東京高等裁判所 平成10年(行ケ)10号 判決 1998年9月29日
大阪市東淀川区下新庄1丁目7番22号
原告
平沼良作
東京都千代田区霞が関3丁目4番3号
被告
特許庁長官 伊佐山建志
同審査長
桜井氏
同審査官
菅澤氏
同審判長
横田芳信
外2名
主文
本件訴えを却下する。
訴訟費用は原告の負担とする。
事実及び理由
1 本件訴えに係る請求の趣旨の記載は、「一 被告は、原告に対し、拒絶審査及び審判請求に対し矛盾しすぎる点は納得はできない由 二 訴訟費用は被告の負担とする。との判決及び仮執行の宣言を求める。」というものであるところ、本件記録によれば、原告は、発明の名称を「抵抗風圧力発電機装置」とする発明(以下「本願発明」という。

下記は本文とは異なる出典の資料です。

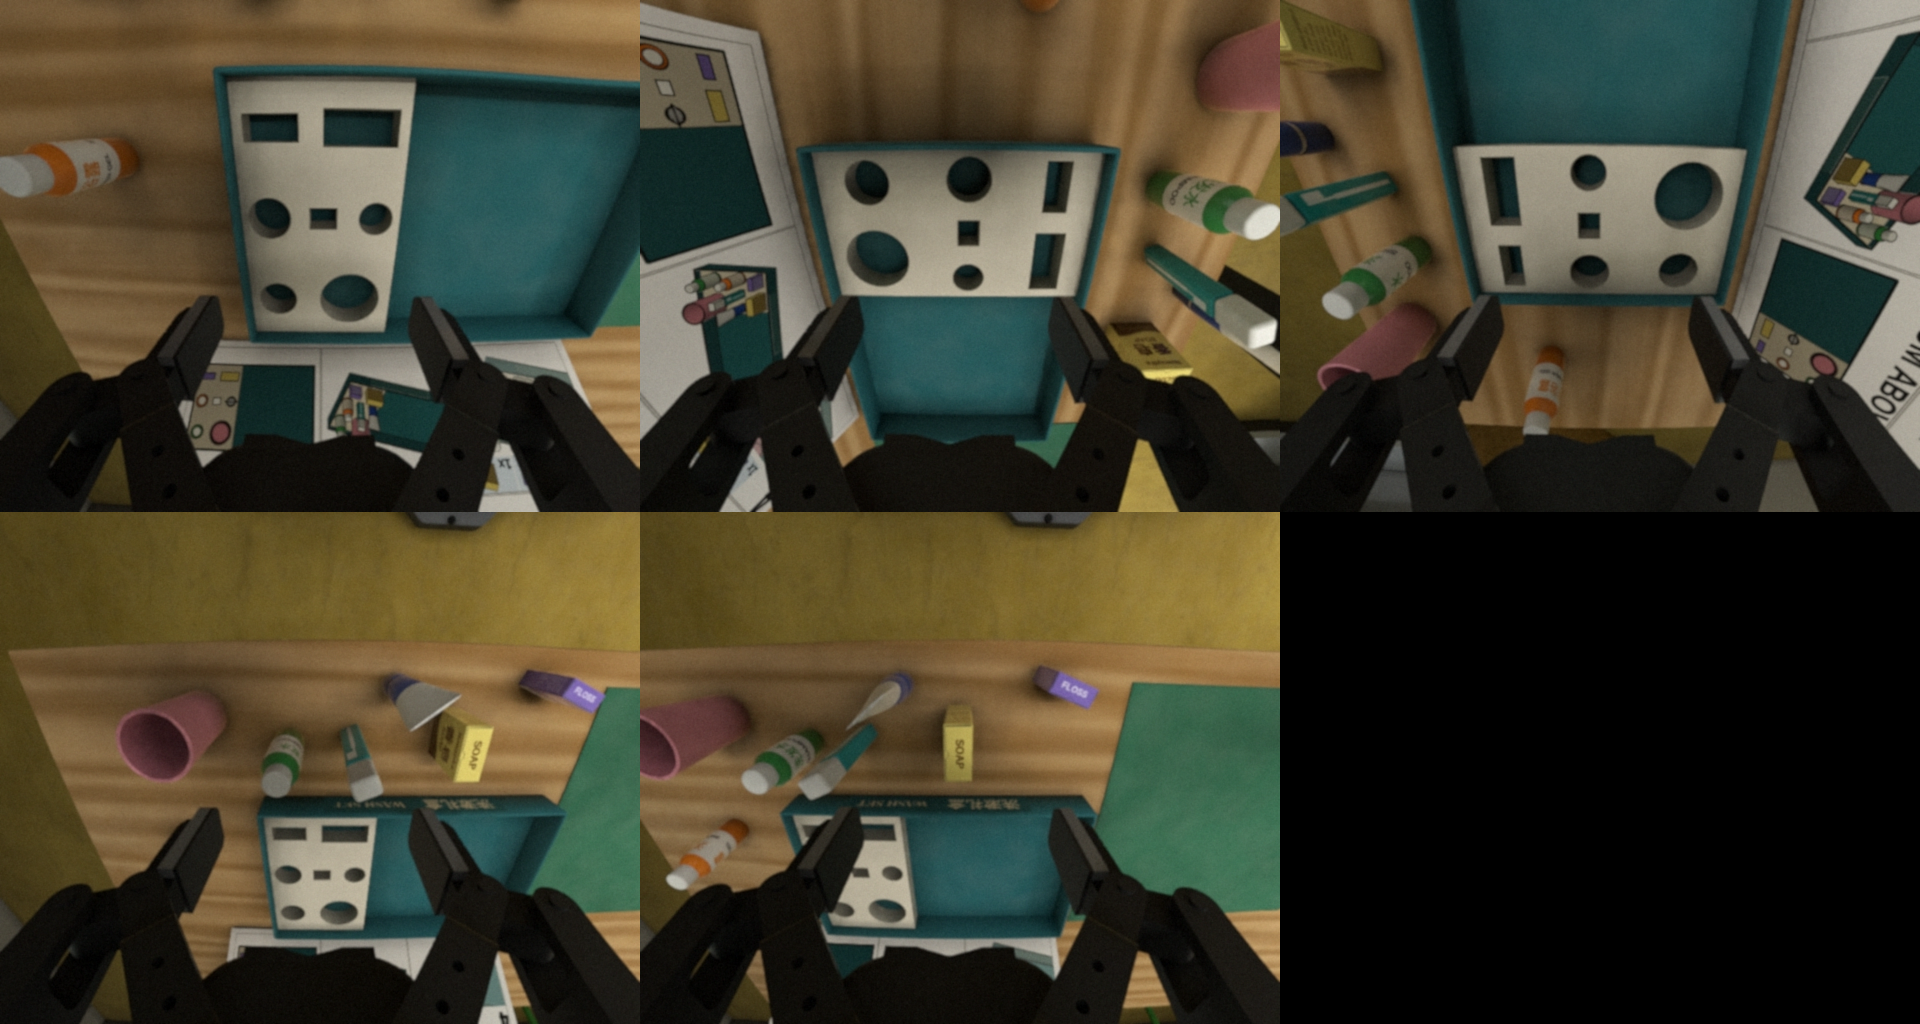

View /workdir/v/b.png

)についてされた特許出願(平成4年特許願第137516号)の拒絶査定に対する審判事件(平成8年審判第2202号事件)について、特許庁が平成9年10月27日にした「本件審判の請求は、成り立たない。」旨の審決(以下「本件審決」という。)の取消を求めるものと解される。
2 本件記録によれば、本件審決書の謄本は、平成9年12月12日に原告に送達されたこと、原告は、本件訴状を郵便により平成10年1月12日に提出したが、同訴状が当裁判所に到達したのは同月14日であることが認められる。そして、訴状は、裁判所に到達して初めて訴えの提起の効果が生じるものであるから(民事訴訟法133条1項)、本件訴えが当庁に提起されたのは、平成10年1月14日というべきである。そうすると、本件訴えは、審決の謄本の送達があった日から30日を経過した後に提起されたものであって、不適法でその不備を補正することができないから(特許法178条3項)、口頭弁論を経ないで却下すべきものである。
3 本件記録によれば、本件審決は、本願発明に係る特許出願の共同出願人である原告と訴外尹東游(代理人原告)が共同でした審判の請求について、原告と訴外尹東游の両名に対してされたものであることが認められる。そうすると、本件審決の取り消しを求める訴えは、原告と訴外尹東游の両名が提起することを要する必要的共同訴訟であるところ、本件訴えは、原告が単独で本件審決の取消を求めるものであるから、この点でも不適法である。そして、本件審決書の謄本が訴外尹東游の代理人である原告に送達されたのは平成9年12月12日であるから、訴外尹東游も、既に出訴期間を徒過しているため、その不備を補正することができない(最高裁判所昭和36年8月31日第一小法廷判決・民集15巻7号2040頁参照)。したがって、本件訴えは、この点においても、口頭弁論を経ずに却下すべきものである。
4 なお、審決に対する訴えは、特許庁長官を被告としなければならないから、特許庁長官を除くその余の被告に対する訴えは、この点でも不適法でその不備を補正することができない。また、審査長桜井氏及び審査官菅澤氏に対する訴えを、前記拒絶査定の取消を求めるものと解するとしても、そのような訴えは、提起することができないから(特許法178条6項)、不適法でその不備を補正することができないものである。
5 よって、本件訴えは、不適法でその不備を補正することができないから、口頭弁論を経ないで、判決で、これを却下することとし、訴訟費用の負担について行政事件訴訟法7条、民事訴訟法61条を適用して、主文のとおり判決する。